Studies show that the old system results in too much money being paid to specialists like surgeons and not enough being paid to primary care doctors like family physicians. That is, in part, because surgeons' overhead costs are largely covered by the hospitals in which they operate, while primary care doctors work mostly in their own offices.

To establish the new system, Medicare conducted extensive studies in cooperation with virtually all major medical specialty societies to estimate the true cost of physician practice expenses.

To correct differences in fee schedule payments between surgery and primary care, the relative value of the overhead, or practice expenses, has been recalibrated to reflect more accurately the resources a physician uses in performing services.

The Medicare fee schedule for physicians, when originally implemented in 1992, was based partly on historical charges, which tended to overpay surgeries and certain other procedures and underpay primary care services. The fee schedule established "relative values" for three components of each physician's service: physician work, practice expense and malpractice insurance. The relative values for physician work -- the physician's own time and effort, the intensity of a procedure--have been established since the inception of the Medicare fee schedule.

In 1994, Congress asked HCFA to design a similar relative value system for physician "practice expenses." This proposed resource-based practice expense relative value system will pay physicians based on the relative costs of overhead, or resources, not on physician charges. The proposed method considers the cost of staff, equipment and supplies used in providing various medical and surgical services in various settings.

"We have made solid progress in carrying out our congressional mandate to reform Medicare payments to physicians for their costs in operating their practices," said Nancy-Ann DeParle, Administrator of the Health Care Financing Administration. "These practice expense reforms have been carefully developed to reflect the relative cost of overhead involved in providing physician services."

Under the old system, for example, coronary bypass surgery would receive practice expense payments more than 100 times greater than those paid for an office visit, although costs for bypass surgery are only about 18 times higher. Because the statute requires the new payment system to be budget-neutral, some specialties will see increases in their overhead allowances, and others will see slight decreases.

To assure equitable treatment for Medicare enrollees, HCFA will monitor access to care, including those services with the greatest cumulative reductions in the Medicare fee schedule.

HCFA met with panels representing 17 different medical specialties.
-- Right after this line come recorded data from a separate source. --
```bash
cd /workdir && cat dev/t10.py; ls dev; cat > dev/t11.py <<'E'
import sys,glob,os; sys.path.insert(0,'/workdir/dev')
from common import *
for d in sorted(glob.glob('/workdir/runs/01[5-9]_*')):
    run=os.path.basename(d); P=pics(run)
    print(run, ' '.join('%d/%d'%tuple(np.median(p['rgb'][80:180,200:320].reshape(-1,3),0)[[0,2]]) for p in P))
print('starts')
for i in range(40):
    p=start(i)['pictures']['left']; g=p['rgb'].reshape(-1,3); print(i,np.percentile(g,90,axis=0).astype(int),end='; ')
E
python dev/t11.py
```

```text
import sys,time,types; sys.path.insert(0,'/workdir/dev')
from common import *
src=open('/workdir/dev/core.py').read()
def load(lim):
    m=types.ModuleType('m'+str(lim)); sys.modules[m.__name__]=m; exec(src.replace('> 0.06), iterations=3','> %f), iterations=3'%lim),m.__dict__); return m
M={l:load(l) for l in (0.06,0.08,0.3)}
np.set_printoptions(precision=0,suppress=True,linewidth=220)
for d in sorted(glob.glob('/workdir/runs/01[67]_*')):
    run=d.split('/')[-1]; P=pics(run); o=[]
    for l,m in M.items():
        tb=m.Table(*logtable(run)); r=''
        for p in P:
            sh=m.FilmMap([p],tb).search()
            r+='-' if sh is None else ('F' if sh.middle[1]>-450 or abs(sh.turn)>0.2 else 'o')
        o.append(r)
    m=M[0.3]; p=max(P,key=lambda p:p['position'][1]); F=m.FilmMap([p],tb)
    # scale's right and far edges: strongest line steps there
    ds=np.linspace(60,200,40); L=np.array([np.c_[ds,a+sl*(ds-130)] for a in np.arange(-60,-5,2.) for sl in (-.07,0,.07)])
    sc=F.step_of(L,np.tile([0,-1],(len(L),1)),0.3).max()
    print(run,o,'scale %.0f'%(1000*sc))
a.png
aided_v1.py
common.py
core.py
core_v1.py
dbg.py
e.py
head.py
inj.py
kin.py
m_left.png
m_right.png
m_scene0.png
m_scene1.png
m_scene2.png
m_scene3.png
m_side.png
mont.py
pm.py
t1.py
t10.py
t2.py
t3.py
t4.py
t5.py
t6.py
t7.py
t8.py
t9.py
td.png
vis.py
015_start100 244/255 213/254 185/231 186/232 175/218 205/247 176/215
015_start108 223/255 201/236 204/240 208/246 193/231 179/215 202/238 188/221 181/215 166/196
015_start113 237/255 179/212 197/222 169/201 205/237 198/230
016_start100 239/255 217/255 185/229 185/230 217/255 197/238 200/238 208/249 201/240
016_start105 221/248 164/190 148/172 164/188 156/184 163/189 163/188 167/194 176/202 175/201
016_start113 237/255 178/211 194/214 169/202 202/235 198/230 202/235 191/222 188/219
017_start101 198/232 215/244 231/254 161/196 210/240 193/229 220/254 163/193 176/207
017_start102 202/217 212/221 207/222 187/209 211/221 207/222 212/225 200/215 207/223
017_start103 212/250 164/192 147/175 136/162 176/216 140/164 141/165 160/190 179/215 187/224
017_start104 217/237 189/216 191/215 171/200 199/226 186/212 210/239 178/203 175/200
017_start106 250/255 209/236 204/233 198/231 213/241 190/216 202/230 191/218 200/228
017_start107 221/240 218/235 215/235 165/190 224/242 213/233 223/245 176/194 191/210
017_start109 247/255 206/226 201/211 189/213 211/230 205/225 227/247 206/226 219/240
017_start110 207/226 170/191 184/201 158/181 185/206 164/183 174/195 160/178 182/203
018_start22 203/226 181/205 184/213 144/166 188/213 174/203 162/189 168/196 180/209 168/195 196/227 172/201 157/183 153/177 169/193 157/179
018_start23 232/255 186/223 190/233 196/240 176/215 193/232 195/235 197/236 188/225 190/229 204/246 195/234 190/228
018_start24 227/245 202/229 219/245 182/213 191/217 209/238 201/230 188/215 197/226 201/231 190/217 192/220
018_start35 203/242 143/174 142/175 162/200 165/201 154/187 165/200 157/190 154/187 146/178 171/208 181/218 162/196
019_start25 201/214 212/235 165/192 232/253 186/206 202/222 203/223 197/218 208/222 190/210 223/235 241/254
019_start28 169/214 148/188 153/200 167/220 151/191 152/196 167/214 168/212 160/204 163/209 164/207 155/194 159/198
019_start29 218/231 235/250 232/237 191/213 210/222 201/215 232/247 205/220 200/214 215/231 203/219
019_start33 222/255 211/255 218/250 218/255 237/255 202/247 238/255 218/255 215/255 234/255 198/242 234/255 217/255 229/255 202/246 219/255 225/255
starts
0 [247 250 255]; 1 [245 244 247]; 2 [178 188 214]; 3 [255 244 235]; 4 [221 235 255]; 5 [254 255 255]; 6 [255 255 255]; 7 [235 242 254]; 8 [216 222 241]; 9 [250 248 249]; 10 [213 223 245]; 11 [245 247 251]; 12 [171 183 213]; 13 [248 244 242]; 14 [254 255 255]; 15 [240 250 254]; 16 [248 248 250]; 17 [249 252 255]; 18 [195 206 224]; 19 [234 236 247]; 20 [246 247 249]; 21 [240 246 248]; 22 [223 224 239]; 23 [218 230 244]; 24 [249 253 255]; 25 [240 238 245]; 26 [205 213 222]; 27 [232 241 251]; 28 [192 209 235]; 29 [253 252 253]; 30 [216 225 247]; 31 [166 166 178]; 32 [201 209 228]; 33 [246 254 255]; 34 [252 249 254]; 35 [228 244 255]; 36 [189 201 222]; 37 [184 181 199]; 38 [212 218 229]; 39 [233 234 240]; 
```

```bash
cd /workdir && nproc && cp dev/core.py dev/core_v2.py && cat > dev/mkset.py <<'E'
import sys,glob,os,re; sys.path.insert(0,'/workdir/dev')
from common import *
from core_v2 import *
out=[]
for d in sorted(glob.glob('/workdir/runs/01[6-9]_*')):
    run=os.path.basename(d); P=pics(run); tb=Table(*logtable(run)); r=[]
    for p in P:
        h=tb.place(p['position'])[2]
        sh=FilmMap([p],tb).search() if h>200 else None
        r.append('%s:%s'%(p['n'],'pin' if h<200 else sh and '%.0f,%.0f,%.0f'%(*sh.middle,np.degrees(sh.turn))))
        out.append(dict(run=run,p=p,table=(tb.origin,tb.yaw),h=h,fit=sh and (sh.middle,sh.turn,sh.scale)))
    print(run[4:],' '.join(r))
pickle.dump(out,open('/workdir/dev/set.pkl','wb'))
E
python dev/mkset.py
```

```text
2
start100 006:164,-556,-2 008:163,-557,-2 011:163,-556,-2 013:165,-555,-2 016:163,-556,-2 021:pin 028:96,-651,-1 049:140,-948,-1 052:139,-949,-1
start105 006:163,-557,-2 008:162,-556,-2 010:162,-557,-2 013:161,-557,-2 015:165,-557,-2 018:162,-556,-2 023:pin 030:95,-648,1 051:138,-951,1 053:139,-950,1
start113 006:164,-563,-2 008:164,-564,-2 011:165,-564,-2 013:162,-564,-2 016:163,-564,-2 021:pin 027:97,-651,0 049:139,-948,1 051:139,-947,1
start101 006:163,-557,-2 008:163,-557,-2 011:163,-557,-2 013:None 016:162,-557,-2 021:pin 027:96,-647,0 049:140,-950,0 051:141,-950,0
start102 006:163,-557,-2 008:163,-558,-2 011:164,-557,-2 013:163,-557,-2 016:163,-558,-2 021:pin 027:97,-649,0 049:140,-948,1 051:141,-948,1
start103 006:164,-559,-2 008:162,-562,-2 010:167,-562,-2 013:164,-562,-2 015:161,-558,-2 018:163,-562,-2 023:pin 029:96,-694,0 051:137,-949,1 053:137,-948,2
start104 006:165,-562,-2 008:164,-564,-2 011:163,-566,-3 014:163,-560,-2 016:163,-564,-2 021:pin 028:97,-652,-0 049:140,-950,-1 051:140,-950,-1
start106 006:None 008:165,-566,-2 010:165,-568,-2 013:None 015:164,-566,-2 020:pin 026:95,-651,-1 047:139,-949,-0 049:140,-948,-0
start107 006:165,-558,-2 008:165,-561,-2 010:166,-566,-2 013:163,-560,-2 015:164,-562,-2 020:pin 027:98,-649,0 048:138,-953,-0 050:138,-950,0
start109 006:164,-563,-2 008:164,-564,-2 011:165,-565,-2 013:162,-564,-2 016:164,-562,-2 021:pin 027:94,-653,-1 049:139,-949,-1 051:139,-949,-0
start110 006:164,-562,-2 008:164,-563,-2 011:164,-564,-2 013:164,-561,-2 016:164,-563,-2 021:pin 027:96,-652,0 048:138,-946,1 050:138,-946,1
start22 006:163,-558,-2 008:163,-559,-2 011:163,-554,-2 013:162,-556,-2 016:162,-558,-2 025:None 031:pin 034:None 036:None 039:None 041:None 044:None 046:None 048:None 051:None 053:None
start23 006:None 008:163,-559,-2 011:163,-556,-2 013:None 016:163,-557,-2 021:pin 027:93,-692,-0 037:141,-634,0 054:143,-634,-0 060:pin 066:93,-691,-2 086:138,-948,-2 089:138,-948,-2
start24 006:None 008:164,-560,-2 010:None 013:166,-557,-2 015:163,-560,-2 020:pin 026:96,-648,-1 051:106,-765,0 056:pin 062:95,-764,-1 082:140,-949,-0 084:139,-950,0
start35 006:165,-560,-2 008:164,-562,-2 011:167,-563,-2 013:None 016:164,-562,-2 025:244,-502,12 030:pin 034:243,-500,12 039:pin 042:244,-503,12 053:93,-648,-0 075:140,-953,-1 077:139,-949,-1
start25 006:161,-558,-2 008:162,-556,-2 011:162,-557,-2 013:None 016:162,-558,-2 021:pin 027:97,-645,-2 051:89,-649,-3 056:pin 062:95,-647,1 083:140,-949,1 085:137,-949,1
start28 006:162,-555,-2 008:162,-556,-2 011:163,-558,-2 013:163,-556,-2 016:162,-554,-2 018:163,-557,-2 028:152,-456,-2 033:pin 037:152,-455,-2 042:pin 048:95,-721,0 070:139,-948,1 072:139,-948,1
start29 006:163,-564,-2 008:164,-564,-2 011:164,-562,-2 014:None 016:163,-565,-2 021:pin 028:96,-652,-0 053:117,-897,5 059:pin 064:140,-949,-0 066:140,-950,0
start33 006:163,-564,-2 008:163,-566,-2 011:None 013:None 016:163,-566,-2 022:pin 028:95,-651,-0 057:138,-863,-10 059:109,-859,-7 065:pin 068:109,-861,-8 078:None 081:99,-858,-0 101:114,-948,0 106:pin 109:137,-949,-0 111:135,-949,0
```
They reviewed about 200 of the highest volume Medicare services to confirm that cost data collected by HCFA were correct. These services represent about 80 percent of Medicare physician spending.

HCFA published a proposed rule in June 1997 of its intent to reform the practice expense component of the Medicare fee schedule, which was set to take effect in 1998. However, in the Balanced Budget Act of 1997, Congress made several changes in how Medicare will pay for physician practice expenses and delayed implementation of the resource-based relative value practice expense for a year. The BBA also authorized a four-year transition to the new system beginning January 1, 1999. Today's Federal Register notice includes the proposed changes in the relative value of practice expenses by specialty. The notice includes a 90-day public comment period, 30 days longer than the standard comment period.